‘Brink of nuclear war’: North Korea warning on military drills

Pyongyang state media is publishing a warning that the United States and South Korea are continuing joint military exercises.

North Korea has accused the United States and South Korea of ​​escalating tensions “to the brink of nuclear war” through their joint military exercises and promised to respond with “offensive action,” according to state media KCNA.

A commentary published by KCNA on Thursday criticized the ongoing exercises as “a trigger to bring the situation on the Korean peninsula to an explosion.”

Attributed to Choe Ju Hyon, an international security analyst, the article added: “The reckless military confrontation hysteria of the US and its minions against the DPRK is driving the situation in the Korean peninsula to irreversible catastrophe… on the brink of nuclear war. ”

DPRK is the abbreviation of the Democratic People’s Republic of Korea, the formal name for North Korea.

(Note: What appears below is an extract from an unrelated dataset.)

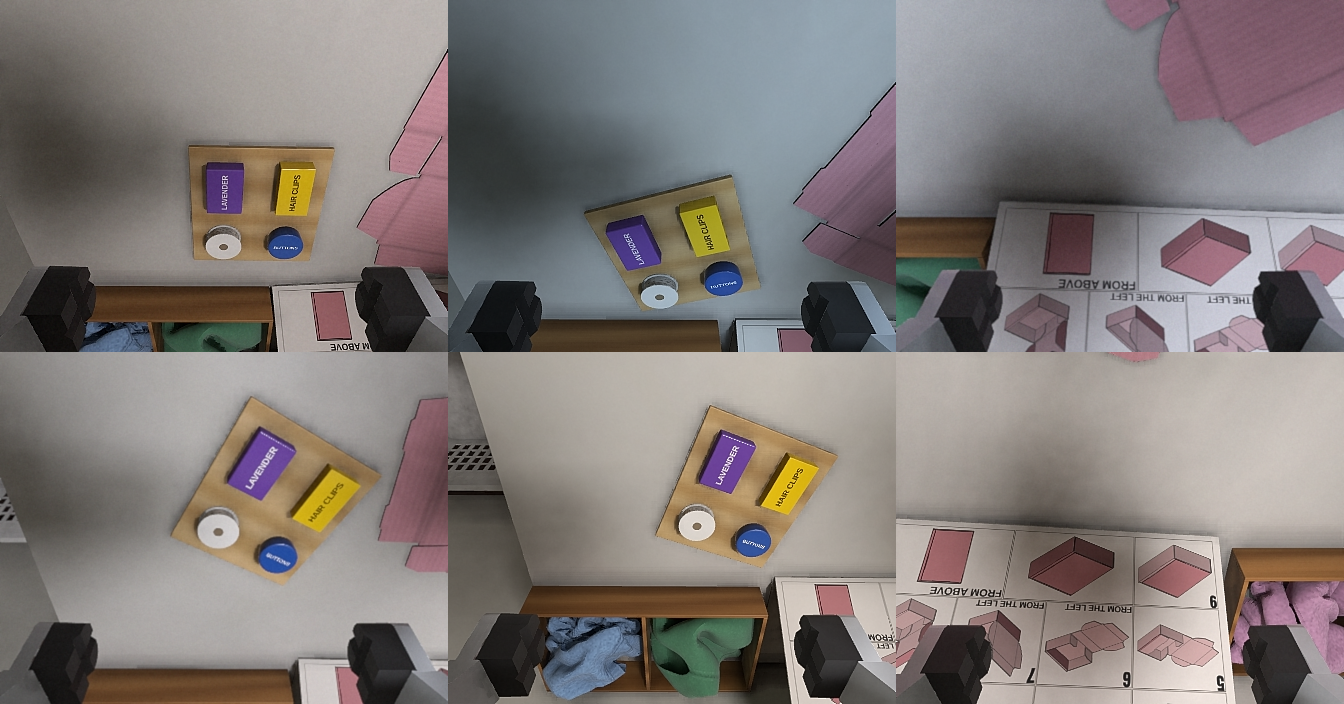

“Now the international community unanimously hopes that the dark clouds of nuclear war hanging over the Korean peninsula will be lifted as soon as possible,” it added.

US and South Korean forces have been conducting a series of annual spring exercises since March, including air and sea exercises with a US nuclear-powered aircraft carrier and B-1B and B-52 bombers, and their first large-scale amphibious landing drills in five years. On Wednesday, B52s were deployed for their first use on the peninsula in a month.

The comment highlighted the involvement of the aircraft carrier USS Nimitz as intended to foment the confrontation, and said Pyongyang will respond to the exercises by exercising its war deterrent through “offensive action”.

“The exercises have turned the Korean peninsula into a huge powder magazine that could be detonated at any moment,” it added.

North Korea views such exercises as rehearsals for an invasion.

Pyongyang conducted a record number of weapons tests last year and has ramped up its military activity in recent weeks. It has unveiled new, smaller warheads, fired its longest-range intercontinental ballistic missile — the Hwasong 17 — and tested an underwater nuclear-capable drone under development. It also fired cruise missiles from a submarine.

In a separate KCNA article, Han Tae Song, the permanent representative of North Korea’s diplomatic mission in Geneva, strongly condemned an annual resolution passed this week by the United Nations Human Rights Council on the country’s human rights record.

The resolution, which was adopted without a vote, extended the mandate of the Special Rapporteur on the human rights situation in North Korea for one year.

Han called the resolution an “unacceptable act of political provocation and hostility” and “fraud’s most politicized document”.

A groundbreaking 2014 UN report on North Korean human rights concluded that North Korean security chiefs — and possibly leader Kim Jong Un — should face trial for overseeing a state-controlled system of Nazi-like atrocities . The US sanctioned Kim in 2016 for human rights violations.